When it comes to investing in Generative AI models, the first and foremost consideration a leader has is connecting to enterprise knowledge securely for long-term sustainability. Further, differentiating their approach to enable competitive advantage that aligns with their overarching strategy to create value while safeguarding it against multitude of issues inherent to Generative AI.

Here are some other factors for consideration: The costs and resources to finetune and maintain reasonable technology stack are never clearcut. Additionally, identifying and building the right skills is vital to ensure the successful integration and optimization of Generative AI within the organization. Leaders are tasked with discerning the subtle balance between innovation and practicality, ensuring that the adoption of Generative AI translates to tangible value while upholding the principles of ethical and responsible AI.

In a recent study by Gartner on methods for Deploying Generative AI summarized the following key insights:

  • The pace at which generative AI providers are launching new capabilities is overwhelming IT leaders.
  • The number of pretrained generative AI models and applications is growing exponentially; however, steering them to align with enterprise use cases and AI governance is challenging.
  • Technology innovation leaders don’t fully understand the variety of generative AI deployment approaches, and their pros and cons.
  • Consuming models as embedded applications, embedding model APIs and steering them via prompt engineering are currently popular; extending them via a retrieval augmented generation architecture is an emerging approach.

Generative AI Deployment: A Decision Framework

In the rapidly evolving landscape of Generative AI, technology leaders often find themselves navigating through a myriad of options, each with its unique set of advantages and disadvantages. The multitude of available choices makes it imperative for leaders to have a structured ‘Decision Framework’ in place to facilitate informed and insightful decisions that align with the organizational goals and objectives.

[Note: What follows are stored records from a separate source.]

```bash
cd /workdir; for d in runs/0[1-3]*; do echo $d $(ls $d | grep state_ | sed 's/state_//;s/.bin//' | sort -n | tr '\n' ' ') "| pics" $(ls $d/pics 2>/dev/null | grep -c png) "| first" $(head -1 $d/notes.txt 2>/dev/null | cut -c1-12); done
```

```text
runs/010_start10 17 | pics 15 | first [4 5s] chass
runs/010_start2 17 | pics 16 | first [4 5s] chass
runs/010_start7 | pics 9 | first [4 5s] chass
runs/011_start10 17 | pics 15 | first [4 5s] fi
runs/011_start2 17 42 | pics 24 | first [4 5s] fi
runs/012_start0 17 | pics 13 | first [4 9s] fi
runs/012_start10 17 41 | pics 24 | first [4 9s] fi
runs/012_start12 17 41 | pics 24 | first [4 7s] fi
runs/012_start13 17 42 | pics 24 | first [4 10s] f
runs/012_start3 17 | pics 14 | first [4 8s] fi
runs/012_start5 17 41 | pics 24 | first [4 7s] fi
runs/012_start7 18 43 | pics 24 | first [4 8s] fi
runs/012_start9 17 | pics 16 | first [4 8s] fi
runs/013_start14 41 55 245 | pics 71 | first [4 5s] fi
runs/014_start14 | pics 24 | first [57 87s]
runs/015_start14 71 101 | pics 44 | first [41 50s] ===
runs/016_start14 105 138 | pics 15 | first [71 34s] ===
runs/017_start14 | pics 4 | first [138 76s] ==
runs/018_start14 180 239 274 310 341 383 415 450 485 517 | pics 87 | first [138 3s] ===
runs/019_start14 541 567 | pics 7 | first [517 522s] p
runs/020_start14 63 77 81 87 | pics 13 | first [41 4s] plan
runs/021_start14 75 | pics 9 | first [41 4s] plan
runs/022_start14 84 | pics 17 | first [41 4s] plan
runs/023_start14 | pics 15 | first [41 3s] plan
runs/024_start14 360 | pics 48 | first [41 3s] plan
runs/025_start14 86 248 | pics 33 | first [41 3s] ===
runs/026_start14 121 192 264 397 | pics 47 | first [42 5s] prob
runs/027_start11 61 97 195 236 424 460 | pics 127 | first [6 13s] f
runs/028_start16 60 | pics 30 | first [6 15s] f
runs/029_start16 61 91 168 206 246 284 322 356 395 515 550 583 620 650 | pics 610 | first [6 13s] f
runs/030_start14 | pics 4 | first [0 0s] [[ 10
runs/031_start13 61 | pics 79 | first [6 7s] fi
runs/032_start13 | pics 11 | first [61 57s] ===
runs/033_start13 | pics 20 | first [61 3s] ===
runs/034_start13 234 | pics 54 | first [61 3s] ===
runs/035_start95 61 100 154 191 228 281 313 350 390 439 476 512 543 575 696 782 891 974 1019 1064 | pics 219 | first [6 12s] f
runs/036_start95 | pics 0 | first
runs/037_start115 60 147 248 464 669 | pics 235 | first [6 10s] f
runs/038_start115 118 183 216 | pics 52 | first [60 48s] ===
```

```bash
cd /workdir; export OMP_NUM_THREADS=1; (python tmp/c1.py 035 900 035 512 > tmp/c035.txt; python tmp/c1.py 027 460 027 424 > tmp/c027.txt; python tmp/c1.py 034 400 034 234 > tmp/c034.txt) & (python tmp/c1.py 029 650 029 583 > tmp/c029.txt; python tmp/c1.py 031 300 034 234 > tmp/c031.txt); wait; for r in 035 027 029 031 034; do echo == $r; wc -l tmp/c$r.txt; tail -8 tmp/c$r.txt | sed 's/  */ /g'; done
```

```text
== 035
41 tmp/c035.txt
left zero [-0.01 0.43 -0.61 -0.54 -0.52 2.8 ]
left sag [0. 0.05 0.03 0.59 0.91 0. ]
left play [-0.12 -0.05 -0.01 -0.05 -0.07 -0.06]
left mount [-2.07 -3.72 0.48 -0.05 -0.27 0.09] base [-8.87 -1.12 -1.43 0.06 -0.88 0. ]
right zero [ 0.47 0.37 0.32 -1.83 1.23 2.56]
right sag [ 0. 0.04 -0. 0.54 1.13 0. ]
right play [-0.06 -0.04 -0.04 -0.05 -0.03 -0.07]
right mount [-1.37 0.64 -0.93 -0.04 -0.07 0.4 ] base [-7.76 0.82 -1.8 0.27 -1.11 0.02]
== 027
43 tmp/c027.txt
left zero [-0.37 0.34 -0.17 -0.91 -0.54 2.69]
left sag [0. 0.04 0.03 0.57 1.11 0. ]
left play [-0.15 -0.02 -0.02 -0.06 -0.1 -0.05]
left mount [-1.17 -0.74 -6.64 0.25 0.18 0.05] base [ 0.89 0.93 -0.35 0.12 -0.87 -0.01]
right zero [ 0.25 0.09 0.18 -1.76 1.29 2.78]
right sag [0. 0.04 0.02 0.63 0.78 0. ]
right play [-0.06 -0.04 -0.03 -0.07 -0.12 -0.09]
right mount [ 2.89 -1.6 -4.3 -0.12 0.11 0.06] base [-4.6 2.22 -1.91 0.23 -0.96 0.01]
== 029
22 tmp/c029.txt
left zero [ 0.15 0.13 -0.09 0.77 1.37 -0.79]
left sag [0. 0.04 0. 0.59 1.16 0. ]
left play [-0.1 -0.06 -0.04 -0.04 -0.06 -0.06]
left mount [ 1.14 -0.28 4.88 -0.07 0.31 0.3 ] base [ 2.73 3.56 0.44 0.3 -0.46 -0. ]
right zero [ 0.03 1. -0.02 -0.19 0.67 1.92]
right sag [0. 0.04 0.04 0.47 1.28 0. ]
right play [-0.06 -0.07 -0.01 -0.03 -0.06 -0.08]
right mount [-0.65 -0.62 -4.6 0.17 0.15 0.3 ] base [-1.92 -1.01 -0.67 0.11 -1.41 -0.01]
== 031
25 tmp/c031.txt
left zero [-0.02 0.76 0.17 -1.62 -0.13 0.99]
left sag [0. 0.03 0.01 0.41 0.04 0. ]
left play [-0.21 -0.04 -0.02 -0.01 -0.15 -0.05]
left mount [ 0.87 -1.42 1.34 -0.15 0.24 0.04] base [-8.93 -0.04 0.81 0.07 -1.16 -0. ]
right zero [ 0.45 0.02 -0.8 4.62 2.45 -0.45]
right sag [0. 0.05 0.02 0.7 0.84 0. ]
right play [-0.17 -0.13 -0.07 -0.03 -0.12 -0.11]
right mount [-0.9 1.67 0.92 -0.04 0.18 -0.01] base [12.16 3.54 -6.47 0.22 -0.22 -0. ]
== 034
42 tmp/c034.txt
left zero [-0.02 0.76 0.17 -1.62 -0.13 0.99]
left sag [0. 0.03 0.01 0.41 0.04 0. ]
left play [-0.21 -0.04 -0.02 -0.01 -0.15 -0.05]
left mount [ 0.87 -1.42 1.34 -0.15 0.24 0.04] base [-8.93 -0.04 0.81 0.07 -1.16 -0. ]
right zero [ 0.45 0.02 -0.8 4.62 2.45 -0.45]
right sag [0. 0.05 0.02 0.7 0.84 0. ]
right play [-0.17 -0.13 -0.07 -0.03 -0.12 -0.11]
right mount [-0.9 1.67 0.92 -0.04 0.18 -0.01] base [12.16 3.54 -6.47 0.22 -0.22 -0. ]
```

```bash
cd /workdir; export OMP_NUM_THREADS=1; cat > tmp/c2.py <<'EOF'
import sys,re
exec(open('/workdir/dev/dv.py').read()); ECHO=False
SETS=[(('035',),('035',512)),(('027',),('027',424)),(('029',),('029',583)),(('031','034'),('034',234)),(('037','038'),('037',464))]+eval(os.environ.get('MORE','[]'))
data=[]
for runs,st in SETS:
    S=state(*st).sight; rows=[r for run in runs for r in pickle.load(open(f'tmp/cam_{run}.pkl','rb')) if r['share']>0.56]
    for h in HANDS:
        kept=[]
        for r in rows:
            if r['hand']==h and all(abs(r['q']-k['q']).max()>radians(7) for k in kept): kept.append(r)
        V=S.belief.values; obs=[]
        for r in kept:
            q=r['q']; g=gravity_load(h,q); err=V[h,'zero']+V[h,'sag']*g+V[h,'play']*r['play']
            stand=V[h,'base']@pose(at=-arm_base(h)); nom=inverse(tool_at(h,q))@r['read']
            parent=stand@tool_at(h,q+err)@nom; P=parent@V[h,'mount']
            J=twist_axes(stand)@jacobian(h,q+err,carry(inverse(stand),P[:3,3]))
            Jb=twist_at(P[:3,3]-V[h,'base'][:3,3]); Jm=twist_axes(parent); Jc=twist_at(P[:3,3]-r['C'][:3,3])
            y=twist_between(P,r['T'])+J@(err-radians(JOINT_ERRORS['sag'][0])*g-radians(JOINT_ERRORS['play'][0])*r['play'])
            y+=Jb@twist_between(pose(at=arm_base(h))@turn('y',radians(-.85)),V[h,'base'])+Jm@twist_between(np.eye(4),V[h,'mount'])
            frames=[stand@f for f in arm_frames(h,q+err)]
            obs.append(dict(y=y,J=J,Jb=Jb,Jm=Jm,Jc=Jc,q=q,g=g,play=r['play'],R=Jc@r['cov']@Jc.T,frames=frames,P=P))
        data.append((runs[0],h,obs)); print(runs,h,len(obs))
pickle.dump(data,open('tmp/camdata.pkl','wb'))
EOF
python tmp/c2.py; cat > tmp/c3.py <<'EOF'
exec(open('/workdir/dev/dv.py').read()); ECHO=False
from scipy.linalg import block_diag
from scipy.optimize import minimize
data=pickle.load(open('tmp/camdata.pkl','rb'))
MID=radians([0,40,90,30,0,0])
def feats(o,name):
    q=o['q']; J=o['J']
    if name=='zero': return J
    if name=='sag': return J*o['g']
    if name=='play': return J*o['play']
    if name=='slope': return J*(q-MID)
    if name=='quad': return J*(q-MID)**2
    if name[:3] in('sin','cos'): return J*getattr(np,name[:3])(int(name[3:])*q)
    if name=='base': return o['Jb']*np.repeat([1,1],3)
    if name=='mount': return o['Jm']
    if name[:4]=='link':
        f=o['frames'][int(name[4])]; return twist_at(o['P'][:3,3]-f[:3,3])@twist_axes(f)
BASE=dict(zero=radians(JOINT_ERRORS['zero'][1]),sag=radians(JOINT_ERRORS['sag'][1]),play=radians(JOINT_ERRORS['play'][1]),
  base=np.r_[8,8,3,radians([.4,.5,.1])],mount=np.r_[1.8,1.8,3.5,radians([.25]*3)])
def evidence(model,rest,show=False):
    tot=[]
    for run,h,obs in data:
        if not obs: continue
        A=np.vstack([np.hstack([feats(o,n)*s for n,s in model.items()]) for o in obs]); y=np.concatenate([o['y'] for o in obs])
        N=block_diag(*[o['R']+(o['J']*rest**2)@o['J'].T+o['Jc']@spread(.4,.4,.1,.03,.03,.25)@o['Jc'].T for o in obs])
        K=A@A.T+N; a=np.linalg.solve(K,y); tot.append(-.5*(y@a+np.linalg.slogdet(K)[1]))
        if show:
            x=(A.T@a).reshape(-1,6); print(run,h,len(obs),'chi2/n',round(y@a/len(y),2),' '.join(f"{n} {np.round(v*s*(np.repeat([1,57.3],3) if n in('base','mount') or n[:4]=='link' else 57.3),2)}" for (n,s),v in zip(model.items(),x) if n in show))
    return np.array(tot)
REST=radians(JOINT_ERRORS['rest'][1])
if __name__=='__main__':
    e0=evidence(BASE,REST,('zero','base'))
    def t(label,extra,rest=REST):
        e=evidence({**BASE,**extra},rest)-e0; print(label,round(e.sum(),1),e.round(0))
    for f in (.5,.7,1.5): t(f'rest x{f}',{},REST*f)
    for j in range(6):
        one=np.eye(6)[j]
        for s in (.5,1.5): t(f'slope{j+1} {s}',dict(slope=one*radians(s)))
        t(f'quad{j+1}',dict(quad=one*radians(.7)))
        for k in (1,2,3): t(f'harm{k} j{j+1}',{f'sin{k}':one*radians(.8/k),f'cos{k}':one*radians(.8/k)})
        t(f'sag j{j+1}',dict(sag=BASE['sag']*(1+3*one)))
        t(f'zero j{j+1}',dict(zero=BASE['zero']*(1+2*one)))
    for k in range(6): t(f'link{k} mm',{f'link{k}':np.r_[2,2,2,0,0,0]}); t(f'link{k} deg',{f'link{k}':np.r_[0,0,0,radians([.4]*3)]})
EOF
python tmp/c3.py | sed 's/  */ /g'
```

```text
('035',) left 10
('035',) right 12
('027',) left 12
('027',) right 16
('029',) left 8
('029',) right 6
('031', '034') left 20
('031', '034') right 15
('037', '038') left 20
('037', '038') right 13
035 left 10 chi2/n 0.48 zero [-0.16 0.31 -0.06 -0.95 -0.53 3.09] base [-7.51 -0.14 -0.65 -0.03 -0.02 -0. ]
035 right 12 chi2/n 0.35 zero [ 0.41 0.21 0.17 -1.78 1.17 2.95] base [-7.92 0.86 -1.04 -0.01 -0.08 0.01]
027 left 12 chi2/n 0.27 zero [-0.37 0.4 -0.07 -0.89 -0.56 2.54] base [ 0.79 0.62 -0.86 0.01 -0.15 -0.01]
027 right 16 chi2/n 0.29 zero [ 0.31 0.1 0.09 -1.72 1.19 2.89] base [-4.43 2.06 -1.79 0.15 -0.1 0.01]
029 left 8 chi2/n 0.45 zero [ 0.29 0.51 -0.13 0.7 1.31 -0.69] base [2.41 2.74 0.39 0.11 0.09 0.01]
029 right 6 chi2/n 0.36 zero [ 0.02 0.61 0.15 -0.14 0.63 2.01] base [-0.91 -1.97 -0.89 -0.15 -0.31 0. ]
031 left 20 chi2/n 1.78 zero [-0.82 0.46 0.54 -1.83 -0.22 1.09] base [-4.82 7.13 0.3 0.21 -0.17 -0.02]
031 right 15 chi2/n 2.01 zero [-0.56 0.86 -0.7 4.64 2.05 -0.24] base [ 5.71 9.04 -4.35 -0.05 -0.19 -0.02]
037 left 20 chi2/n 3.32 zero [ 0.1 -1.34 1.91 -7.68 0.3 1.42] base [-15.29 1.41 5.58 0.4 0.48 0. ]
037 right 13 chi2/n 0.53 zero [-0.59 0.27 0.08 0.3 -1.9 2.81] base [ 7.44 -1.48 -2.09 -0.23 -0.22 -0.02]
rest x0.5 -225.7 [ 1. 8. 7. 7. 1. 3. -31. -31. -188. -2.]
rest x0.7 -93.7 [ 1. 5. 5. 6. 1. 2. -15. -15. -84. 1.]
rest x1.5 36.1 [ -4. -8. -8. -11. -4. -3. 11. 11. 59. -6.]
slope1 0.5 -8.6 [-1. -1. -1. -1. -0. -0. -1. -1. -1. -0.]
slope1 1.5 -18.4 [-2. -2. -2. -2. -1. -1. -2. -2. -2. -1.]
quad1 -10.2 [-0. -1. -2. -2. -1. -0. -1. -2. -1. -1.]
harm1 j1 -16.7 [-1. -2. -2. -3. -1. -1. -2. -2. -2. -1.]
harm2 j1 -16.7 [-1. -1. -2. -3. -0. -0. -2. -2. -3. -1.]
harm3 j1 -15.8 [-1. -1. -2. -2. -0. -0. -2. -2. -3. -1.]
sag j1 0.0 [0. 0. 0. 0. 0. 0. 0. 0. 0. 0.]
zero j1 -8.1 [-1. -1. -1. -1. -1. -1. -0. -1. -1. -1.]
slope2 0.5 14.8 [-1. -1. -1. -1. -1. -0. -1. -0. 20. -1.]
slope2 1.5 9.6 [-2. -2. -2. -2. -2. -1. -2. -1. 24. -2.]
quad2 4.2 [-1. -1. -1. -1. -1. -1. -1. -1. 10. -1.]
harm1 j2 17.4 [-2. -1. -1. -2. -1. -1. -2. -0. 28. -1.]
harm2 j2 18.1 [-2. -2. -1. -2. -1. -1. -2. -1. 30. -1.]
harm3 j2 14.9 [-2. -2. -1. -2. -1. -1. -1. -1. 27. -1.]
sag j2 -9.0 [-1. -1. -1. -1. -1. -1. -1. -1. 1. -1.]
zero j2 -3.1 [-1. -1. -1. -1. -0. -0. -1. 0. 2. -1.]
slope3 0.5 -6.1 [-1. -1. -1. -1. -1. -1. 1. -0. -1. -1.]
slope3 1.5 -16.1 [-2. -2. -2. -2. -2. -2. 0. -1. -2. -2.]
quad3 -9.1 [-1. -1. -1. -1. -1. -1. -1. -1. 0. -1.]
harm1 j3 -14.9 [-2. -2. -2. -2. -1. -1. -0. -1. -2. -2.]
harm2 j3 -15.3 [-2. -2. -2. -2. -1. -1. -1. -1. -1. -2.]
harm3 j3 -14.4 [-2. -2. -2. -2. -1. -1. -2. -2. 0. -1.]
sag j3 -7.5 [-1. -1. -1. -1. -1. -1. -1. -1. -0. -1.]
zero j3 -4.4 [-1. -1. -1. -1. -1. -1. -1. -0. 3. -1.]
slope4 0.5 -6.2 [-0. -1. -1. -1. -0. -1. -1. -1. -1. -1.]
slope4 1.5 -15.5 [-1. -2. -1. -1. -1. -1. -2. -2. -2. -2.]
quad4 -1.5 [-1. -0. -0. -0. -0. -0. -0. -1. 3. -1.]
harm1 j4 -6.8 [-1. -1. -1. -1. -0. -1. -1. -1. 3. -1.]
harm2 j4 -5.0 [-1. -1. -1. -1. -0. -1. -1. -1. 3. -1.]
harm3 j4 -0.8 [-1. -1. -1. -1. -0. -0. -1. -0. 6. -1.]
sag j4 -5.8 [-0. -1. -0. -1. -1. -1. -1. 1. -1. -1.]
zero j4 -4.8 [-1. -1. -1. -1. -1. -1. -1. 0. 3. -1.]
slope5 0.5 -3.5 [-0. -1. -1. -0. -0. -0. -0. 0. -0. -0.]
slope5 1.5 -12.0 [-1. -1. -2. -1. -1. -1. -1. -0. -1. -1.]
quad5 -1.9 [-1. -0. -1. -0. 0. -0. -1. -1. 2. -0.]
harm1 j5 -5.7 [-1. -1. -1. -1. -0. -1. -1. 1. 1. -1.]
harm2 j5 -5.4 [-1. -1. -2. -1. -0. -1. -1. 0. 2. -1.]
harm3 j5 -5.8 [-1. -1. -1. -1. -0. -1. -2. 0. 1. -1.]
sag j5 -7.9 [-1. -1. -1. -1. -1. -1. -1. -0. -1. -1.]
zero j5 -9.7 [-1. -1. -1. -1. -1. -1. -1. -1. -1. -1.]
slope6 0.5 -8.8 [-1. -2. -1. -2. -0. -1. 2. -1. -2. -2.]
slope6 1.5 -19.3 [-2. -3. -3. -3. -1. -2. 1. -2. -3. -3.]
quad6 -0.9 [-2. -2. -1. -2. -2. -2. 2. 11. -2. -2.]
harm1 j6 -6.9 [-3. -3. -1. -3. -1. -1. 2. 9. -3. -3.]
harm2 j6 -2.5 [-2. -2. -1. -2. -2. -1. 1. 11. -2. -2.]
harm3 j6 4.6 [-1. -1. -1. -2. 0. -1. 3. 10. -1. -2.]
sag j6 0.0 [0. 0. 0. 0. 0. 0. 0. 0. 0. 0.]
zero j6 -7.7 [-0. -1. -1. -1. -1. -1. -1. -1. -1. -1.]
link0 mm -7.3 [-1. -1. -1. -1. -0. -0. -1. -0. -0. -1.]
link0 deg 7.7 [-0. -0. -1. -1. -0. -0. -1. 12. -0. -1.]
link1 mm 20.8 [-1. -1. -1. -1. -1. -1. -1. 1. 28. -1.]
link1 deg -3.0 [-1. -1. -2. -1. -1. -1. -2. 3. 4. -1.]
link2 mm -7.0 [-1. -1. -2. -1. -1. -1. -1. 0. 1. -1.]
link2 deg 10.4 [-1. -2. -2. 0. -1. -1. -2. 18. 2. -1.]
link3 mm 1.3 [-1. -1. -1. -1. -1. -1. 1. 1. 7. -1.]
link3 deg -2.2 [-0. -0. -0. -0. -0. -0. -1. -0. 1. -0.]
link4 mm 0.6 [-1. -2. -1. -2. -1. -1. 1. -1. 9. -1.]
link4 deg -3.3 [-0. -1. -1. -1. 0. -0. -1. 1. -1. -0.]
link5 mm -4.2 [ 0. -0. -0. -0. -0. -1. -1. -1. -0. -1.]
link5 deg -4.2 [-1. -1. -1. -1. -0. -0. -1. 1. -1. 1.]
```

A well-documented decision framework is not merely a tool for choice but a comprehensive mechanism for documenting vendors, services, libraries, tools, data, risks, and other market options including cost and effort. It documents a clearcut shared responsibility model with ownership on liabilities, ensuring that organizational leaders are well-equipped with the necessary insights and knowledge. This framework becomes an essential conduit for informed decision-making, providing a detailed analysis of cost, effort, sustainability, and valuable market insights, thus allowing leaders to strategically plan and integrate generative AI into the enterprise AI roadmap.

Moreover, acknowledging and documenting the potential downside risks for each approach and the associated costs to safeguard Gen AI investments are equally crucial. It ensures that leaders are not only creating value but also protecting it, fortifying the organization’s AI endeavors against unforeseen challenges and vulnerabilities. In essence, a robust decision framework is indispensable for technology leaders to navigate the complexities and uncertainties of Generative AI adoption, allowing them to harness its potential responsibly and effectively. Our Gartner adapted Decision Framework helps companies with comparative analysis on choices, pros and cons of variables listed above. The summarized version includes the following approaches.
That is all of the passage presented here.